Get Started with ARM Assembly on the Pi Pico

When I got my first microcomputer, I already knew Basic programming. My machine had a different Basic dialect from the one I’d learned at school, and there was a stack of graphics and sound functionality to get to grips with too, but it wasn’t long before I felt I’d mastered the high-level stuff and that it was time to move on to machine code. That’s how I’ve come to feel about the Raspberry Pi Pico’s RP2040 chip. The time’s right to learn ARM assembly programming on the Pico.

I’ve tried to condense what I’ve learned into a series of posts intended to help anyone with a little C/C++ programming experience learn how to add assembly code to existing and new software projects. It’s not a tutorial, more a ‘what you need to know’ guide.

Inside the RP2040

The RP2040 is based on the Cortex-M0+ core design — it has two of them on board — which is well documented by ARM. The M0+ uses the ARMv6-M Thumb instruction set, which comprises memory-saving 16-bit versions of the standard ARMv6-M ISA. The M0+ is still a 32-bit processor, and has a handful of full 32-bit instructions too. However, all but one of these, BL, are for advanced tasks you probably won’t need to worry about yet.

Note You’ll want to grab the RP2040 datasheet early on — it has all the device details you’ll need. You might also want to download the Cortex M0+ Technical Reference Manual from ARM.

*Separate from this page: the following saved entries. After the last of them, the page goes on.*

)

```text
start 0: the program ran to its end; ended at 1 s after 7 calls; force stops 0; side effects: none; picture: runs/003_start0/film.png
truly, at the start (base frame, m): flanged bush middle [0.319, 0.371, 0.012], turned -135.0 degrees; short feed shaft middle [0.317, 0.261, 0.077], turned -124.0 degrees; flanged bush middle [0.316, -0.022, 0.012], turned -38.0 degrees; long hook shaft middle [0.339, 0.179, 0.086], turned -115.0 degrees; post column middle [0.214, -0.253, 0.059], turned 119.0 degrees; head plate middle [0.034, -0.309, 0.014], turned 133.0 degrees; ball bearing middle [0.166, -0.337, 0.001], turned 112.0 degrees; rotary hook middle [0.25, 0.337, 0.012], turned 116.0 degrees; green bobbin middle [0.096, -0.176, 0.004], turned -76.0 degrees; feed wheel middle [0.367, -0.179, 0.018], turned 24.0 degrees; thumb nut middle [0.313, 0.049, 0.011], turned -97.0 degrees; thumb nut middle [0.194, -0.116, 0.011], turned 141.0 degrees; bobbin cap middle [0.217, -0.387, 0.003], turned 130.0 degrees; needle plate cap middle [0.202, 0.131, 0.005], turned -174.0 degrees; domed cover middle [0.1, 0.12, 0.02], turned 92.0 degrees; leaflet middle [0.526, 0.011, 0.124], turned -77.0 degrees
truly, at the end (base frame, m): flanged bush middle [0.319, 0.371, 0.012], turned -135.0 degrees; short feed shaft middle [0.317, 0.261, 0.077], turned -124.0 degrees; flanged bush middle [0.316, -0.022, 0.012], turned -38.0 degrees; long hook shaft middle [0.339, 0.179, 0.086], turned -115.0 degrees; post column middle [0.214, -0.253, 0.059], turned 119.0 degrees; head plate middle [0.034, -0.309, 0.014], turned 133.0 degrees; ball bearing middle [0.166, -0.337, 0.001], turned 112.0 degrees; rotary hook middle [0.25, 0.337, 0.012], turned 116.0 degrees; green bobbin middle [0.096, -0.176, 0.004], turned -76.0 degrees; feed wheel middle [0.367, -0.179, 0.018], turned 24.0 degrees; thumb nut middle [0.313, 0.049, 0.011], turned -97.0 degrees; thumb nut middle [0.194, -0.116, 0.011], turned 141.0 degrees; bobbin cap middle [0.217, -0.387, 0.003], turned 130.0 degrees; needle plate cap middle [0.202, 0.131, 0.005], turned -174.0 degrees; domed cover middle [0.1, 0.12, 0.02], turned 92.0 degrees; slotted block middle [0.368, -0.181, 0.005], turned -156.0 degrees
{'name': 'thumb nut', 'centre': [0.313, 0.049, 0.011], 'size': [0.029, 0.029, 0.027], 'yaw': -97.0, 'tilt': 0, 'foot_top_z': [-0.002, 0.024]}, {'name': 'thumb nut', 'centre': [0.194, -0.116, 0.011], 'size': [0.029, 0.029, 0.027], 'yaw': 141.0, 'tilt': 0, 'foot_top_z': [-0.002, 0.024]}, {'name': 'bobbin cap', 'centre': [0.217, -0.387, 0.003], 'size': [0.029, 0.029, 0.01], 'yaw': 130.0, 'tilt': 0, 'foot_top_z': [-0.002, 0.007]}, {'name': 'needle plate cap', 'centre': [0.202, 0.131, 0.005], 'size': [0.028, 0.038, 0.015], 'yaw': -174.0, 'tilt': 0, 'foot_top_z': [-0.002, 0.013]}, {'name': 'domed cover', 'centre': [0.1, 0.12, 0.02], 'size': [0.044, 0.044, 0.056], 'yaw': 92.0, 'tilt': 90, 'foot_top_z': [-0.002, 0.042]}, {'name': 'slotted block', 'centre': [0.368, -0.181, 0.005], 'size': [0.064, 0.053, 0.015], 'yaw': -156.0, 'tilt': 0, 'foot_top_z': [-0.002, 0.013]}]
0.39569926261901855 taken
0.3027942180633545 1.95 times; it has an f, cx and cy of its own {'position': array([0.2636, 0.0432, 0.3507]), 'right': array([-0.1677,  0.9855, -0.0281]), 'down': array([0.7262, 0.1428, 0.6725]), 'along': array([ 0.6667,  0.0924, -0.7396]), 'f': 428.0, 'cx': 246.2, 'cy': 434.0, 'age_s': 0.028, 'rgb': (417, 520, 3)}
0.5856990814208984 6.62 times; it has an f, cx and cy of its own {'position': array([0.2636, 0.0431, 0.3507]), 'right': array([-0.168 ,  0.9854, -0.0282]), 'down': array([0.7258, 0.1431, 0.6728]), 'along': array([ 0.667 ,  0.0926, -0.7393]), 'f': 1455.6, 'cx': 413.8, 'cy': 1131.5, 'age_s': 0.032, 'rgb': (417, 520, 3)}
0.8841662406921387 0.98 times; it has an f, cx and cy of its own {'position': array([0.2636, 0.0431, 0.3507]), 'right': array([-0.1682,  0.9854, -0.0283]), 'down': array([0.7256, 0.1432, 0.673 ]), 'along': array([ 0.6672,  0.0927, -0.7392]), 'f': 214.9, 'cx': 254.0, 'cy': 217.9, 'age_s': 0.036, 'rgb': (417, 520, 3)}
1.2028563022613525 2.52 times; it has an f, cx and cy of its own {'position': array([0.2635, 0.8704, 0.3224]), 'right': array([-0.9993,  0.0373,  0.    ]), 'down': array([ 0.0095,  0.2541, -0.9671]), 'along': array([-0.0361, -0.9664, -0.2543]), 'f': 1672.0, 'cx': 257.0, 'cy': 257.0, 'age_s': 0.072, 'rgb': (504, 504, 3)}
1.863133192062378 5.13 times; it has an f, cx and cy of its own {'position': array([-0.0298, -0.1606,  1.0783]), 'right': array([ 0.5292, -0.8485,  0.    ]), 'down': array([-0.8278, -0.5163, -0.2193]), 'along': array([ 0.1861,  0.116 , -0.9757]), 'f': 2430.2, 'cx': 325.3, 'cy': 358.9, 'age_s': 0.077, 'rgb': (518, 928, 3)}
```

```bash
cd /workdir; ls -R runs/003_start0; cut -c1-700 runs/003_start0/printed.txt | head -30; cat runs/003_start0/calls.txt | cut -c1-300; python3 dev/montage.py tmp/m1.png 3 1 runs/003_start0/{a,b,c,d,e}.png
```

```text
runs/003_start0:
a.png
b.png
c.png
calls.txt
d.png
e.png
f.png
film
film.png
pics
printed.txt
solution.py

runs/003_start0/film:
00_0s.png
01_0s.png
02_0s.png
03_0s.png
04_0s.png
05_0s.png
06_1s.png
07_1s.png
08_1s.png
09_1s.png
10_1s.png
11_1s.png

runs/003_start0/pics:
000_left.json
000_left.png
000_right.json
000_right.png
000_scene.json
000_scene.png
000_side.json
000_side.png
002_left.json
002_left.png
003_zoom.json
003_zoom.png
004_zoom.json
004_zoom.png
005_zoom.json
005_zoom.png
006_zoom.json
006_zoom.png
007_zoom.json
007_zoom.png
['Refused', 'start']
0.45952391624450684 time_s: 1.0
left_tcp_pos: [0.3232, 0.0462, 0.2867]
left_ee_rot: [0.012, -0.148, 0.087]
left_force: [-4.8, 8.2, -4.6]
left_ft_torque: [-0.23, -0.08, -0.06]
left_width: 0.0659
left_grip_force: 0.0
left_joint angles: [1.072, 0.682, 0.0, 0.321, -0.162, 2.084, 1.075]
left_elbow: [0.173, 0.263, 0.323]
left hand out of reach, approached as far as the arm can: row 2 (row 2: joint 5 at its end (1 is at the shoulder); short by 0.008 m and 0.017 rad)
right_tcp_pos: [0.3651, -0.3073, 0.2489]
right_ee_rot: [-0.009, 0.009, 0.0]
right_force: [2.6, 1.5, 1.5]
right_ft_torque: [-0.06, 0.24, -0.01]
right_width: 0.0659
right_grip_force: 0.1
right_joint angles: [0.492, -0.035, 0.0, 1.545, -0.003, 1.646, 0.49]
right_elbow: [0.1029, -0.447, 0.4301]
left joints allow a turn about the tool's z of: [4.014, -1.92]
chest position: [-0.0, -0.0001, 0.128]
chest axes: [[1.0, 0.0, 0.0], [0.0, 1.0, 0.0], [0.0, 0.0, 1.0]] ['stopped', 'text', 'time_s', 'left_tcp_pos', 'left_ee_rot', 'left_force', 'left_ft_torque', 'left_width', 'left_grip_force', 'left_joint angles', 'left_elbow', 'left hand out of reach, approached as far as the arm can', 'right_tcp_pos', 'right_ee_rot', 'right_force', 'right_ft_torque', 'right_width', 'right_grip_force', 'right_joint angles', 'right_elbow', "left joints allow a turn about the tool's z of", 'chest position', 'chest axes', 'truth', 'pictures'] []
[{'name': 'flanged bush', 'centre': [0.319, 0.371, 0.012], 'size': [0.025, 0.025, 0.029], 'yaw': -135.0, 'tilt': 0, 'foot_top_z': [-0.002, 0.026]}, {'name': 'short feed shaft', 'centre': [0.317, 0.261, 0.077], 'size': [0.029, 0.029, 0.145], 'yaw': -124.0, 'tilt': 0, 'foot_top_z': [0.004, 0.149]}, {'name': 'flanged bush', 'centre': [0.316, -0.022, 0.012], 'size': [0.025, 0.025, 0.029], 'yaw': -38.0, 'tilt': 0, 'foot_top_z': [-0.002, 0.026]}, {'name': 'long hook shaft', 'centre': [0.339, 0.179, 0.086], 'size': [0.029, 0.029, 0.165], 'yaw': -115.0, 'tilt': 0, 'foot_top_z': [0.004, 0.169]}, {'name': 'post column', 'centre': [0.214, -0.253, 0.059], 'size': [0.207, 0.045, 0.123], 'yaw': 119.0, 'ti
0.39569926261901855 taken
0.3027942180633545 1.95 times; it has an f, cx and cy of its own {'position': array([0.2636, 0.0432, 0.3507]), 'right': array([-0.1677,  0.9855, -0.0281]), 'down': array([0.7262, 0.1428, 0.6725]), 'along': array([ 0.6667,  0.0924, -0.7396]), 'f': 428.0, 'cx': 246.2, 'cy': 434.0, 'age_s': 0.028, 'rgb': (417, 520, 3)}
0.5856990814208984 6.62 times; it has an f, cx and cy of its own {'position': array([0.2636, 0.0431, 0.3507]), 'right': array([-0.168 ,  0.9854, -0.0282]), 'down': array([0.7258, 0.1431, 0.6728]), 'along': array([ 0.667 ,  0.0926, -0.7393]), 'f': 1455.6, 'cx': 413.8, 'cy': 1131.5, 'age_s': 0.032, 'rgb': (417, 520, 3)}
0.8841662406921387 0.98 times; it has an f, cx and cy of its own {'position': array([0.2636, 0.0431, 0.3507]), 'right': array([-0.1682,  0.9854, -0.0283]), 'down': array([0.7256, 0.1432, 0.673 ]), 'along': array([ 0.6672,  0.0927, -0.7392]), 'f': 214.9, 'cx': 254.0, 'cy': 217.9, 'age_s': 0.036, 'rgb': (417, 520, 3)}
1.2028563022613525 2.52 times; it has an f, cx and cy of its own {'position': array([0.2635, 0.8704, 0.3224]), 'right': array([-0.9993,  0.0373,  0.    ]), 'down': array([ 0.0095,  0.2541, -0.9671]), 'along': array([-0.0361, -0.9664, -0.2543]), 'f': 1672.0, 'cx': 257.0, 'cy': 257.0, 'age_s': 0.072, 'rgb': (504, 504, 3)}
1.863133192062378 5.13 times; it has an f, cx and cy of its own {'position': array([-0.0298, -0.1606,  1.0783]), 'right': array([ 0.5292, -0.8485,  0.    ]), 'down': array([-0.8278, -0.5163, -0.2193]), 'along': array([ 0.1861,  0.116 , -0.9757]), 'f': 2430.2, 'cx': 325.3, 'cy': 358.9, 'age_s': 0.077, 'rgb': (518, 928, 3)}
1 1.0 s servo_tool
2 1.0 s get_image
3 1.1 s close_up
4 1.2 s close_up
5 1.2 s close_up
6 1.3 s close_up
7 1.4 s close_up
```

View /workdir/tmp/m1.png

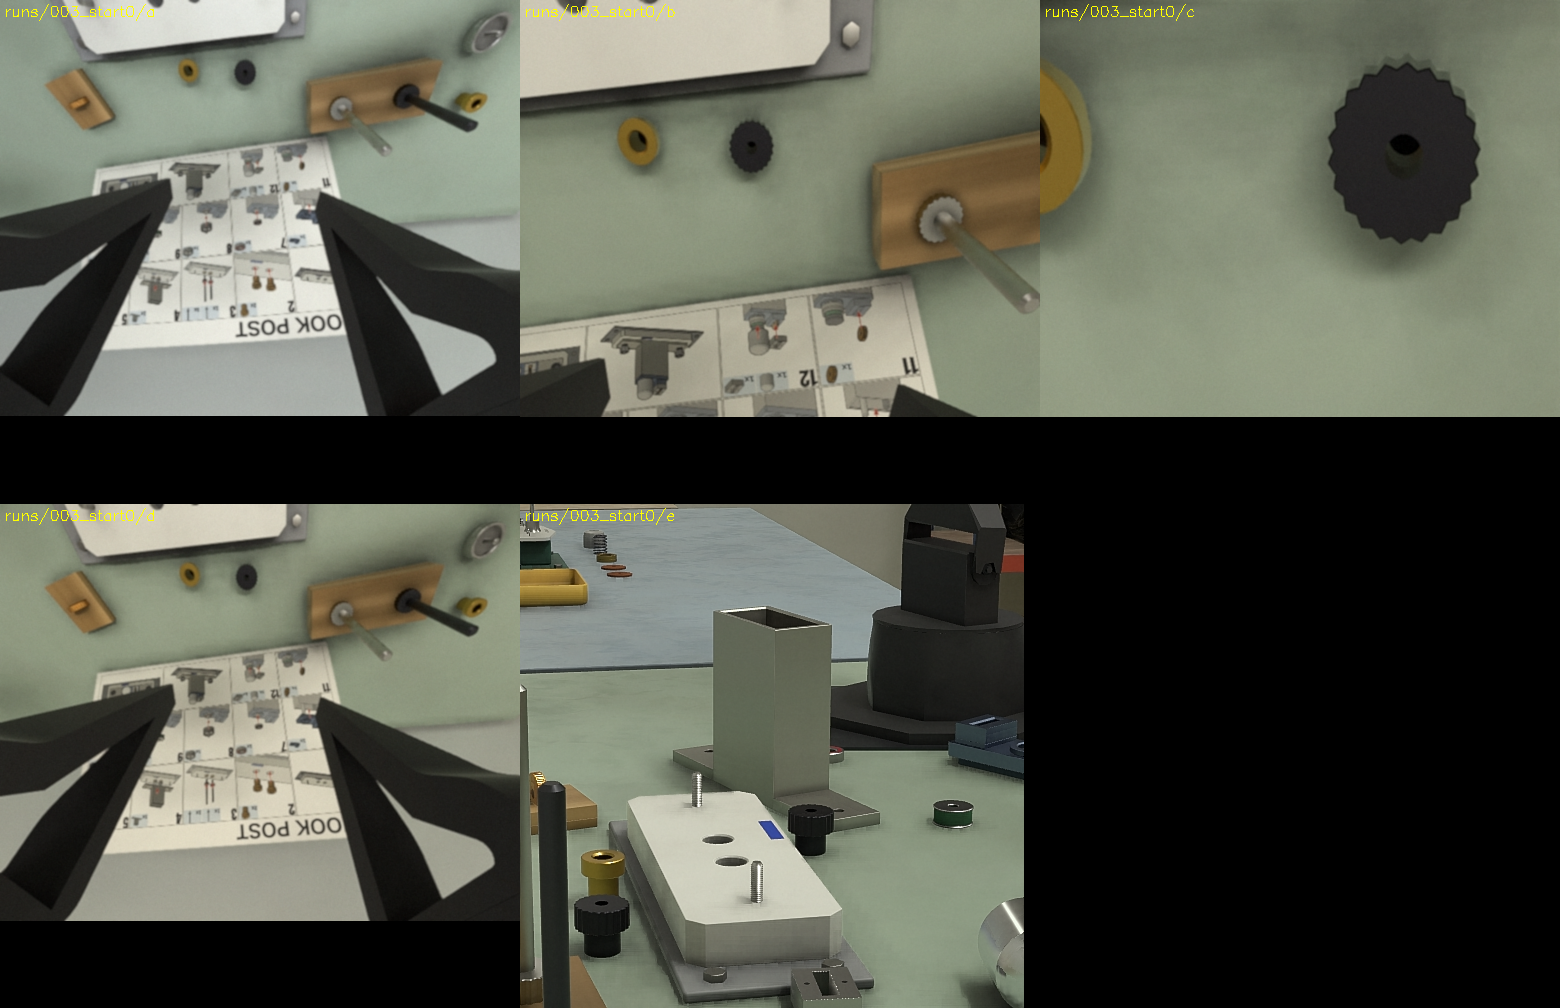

The M0+ contains 16 32-bit registers named R0 through R15 and one called PSR. The latter is short for ‘Program Status Register’ and it’s what we used to call the condition code register: the place where the CPU records the effect of the most recently executed instruction. The R registers are a mix of general purpose (R0-12) and special purpose (R13-15) stores. The latter are:

  • R13 — aka the Stack Pointer (SP)
  • R14 — aka the Link Register (LR)
  • R15 — the Program Counter (PC)

Registers R0-3 are also, by convention, used to hold parameter values to be passed to a subroutine or function. Functions with more than four parameters typically use one or more of those parameter registers to hold addresses pointing to data structures in memory.

The calling convention says that the called function can read and modify R0-3, but must preserve the other registers by pushing them onto the stack and then popping them back once it’s work is done. Before returning, it puts its return value into R0 for the calling code to read. The caller shouldn’t assume that R0-3 have not been touched by the called function.

The Thumb instruction set’s 16-bit format typically combines the instruction’s opcode and values to identify which registers the operation will be performed on. Usually there are one or two source registers (Rm and Rn, in ARM parlance) to specify, and a third, destination register (Rd) which will receive the result. There are usually only three bits available to identify a given register, limiting some ops to only the first eight registers, R0-7. For this reason, we’ll most commonly use those ‘low’ registers, rather than the ‘high’ registers, R8-12.

The Build System

The good news is that turning assembly language programs into executable code works with the same build system that you use for C/C++ development. This means a project folder containing the usual CMakeLists.txt and pico_sdk_import.cmake files, and your source code, saved as either a .s or a .S file. You’ll have installed the Pico SDK already and have the environment variable, PICO_SDK_PATH, pointing to it. The one thing you need to add to your CMakeLists.txt file is to add ASM to your initial project() command, after the C and CXX entries:

project(MY_RP2040_ASM_PROJECT
        LANGUAGES C CXX ASM
        DESCRIPTION "RP2040 application in assembly"
)

Those changes made, you can prep the assembly process with the usual

cmake -S . -B build 

command issued at you project’s root directory and then

cmake --build build 

to assemble the code, compile any additional C or C++, link all the parts together, and write the program out as a .UF2 file ready for copying to a Pico.

The First Example

What’s the difference between .s and .S? The former indicates a pure assembly file, the latter an assembly file that may contain C code, such as a Pico SDK library #include, or call C functions. As you’ll see from the source files in my pico-asm repo on GitHub, which contains the example code from this series, you’re likely to be making heavy use of the SDK, so you should get used to using the .S file extension.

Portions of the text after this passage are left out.